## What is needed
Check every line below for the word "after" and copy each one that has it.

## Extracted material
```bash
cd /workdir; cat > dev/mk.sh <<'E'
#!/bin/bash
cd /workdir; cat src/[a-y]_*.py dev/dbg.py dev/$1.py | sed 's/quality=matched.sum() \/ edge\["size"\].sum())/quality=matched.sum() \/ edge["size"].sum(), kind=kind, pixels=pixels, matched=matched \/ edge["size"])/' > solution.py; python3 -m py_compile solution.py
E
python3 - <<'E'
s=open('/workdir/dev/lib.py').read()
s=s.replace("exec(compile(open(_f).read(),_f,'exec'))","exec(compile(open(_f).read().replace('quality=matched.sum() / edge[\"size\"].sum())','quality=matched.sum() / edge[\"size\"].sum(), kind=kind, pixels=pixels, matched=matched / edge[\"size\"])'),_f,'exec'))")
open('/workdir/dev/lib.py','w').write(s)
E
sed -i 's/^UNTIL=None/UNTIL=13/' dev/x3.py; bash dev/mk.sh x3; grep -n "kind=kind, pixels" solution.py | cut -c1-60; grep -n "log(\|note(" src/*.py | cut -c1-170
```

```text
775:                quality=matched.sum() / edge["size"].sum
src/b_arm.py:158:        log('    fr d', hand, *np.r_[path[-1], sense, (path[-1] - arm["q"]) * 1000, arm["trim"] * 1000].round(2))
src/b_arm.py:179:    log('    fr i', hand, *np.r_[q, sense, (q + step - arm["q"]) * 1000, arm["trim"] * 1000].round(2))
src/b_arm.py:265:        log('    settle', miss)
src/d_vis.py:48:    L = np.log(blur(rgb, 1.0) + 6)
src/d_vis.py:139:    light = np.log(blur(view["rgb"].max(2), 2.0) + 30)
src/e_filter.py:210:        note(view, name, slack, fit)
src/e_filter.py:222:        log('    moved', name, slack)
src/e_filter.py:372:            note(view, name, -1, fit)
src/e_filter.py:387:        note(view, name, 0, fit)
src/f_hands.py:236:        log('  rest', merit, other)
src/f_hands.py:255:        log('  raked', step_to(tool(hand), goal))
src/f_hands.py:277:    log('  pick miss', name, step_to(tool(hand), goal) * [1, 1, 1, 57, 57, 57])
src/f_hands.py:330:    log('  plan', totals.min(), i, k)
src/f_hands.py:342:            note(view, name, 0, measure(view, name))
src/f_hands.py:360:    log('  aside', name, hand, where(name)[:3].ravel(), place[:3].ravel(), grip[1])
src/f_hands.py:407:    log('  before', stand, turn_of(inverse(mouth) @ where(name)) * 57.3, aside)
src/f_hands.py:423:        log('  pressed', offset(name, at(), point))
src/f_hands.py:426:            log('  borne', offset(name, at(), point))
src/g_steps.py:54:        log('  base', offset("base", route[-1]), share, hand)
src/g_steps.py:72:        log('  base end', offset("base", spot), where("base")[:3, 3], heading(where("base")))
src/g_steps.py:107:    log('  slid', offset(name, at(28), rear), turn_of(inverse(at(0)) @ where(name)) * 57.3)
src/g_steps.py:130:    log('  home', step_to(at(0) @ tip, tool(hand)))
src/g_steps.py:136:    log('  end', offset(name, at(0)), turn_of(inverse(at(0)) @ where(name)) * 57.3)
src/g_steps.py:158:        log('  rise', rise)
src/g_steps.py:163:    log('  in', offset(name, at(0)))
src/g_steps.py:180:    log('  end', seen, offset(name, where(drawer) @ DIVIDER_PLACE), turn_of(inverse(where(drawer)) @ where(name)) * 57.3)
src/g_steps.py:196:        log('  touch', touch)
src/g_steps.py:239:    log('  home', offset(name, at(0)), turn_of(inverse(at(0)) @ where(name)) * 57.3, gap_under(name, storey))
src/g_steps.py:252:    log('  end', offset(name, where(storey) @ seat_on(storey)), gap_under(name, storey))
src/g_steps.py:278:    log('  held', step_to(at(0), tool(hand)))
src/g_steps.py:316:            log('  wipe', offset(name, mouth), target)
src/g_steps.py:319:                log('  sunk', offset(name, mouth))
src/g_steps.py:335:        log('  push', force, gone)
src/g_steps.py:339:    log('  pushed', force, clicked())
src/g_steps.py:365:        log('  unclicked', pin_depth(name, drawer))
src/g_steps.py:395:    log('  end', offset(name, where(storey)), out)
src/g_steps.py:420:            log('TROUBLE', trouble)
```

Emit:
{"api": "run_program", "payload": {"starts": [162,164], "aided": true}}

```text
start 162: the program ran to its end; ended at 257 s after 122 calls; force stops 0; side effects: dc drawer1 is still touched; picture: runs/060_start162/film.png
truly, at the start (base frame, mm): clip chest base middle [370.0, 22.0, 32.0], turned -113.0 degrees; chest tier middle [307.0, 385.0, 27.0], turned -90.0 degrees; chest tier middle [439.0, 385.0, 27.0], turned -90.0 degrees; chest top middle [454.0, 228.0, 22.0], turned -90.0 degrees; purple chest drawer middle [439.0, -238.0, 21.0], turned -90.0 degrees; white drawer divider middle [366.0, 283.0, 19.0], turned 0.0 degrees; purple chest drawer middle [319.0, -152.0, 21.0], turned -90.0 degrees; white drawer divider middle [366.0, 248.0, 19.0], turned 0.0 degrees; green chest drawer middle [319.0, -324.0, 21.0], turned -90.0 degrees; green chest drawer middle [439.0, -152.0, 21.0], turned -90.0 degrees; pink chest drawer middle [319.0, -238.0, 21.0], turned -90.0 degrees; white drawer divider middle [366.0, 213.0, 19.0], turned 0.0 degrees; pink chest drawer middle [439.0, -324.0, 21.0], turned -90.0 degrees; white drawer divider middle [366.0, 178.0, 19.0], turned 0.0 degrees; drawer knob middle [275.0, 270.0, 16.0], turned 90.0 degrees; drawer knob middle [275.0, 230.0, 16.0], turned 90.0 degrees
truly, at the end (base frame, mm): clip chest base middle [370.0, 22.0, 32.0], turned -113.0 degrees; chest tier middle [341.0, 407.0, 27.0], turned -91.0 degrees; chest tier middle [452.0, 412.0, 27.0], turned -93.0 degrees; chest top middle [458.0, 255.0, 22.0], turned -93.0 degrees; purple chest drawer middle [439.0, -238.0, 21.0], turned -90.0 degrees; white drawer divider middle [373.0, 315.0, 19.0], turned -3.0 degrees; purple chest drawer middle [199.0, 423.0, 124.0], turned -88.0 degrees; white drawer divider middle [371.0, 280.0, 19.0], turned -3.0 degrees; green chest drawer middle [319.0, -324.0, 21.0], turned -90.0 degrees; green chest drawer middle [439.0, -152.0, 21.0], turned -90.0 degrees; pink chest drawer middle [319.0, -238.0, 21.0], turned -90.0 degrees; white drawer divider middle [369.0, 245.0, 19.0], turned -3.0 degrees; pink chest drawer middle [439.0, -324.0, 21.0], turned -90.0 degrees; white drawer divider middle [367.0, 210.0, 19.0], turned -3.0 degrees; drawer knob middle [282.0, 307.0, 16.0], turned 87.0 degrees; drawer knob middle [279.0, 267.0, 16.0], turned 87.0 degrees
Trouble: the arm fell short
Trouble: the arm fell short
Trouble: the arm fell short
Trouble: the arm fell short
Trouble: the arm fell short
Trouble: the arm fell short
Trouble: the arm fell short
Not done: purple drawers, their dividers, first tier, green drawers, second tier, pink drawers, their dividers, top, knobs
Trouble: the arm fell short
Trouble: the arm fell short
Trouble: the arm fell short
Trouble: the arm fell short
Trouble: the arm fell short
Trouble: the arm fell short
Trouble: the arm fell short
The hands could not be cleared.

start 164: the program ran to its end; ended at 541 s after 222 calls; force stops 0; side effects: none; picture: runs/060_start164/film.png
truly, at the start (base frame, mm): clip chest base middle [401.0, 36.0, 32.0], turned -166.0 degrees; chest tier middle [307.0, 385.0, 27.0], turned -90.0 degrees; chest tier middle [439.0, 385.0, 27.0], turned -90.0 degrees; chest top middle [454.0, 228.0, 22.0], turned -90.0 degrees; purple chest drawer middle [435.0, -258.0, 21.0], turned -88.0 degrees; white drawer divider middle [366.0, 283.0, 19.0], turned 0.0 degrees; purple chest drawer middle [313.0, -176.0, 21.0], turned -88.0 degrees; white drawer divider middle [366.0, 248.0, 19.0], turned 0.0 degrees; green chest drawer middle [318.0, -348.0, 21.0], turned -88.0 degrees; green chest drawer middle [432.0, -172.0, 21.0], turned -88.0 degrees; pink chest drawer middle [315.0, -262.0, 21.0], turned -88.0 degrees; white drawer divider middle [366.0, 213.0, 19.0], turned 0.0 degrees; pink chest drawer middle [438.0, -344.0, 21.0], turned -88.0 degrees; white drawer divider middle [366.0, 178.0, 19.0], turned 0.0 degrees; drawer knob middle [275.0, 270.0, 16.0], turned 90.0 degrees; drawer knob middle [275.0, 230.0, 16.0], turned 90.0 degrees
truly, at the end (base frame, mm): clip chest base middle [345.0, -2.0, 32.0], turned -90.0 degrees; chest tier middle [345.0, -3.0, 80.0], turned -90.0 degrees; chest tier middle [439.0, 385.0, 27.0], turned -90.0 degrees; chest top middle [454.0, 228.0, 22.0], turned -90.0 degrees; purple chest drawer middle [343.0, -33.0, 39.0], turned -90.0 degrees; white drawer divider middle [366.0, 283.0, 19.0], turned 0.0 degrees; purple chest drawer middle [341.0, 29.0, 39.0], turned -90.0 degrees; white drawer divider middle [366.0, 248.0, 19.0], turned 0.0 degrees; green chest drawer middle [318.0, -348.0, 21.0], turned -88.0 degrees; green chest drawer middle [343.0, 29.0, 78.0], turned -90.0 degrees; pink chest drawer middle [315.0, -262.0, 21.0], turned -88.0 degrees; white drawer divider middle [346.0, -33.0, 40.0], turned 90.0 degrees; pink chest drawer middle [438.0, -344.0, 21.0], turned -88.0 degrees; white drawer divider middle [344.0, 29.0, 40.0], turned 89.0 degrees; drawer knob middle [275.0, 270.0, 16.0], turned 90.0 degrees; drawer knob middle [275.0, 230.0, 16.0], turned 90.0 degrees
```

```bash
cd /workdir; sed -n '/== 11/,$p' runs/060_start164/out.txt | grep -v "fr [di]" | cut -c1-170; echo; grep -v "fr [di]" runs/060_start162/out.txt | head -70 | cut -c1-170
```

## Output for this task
start 162: the program ran to its end; ended at 257 s after 122 calls; force stops 0; side effects: dc drawer1 is still touched; picture: runs/060_start162/film.png
start 164: the program ran to its end; ended at 541 s after 222 calls; force stops 0; side effects: none; picture: runs/060_start164/film.png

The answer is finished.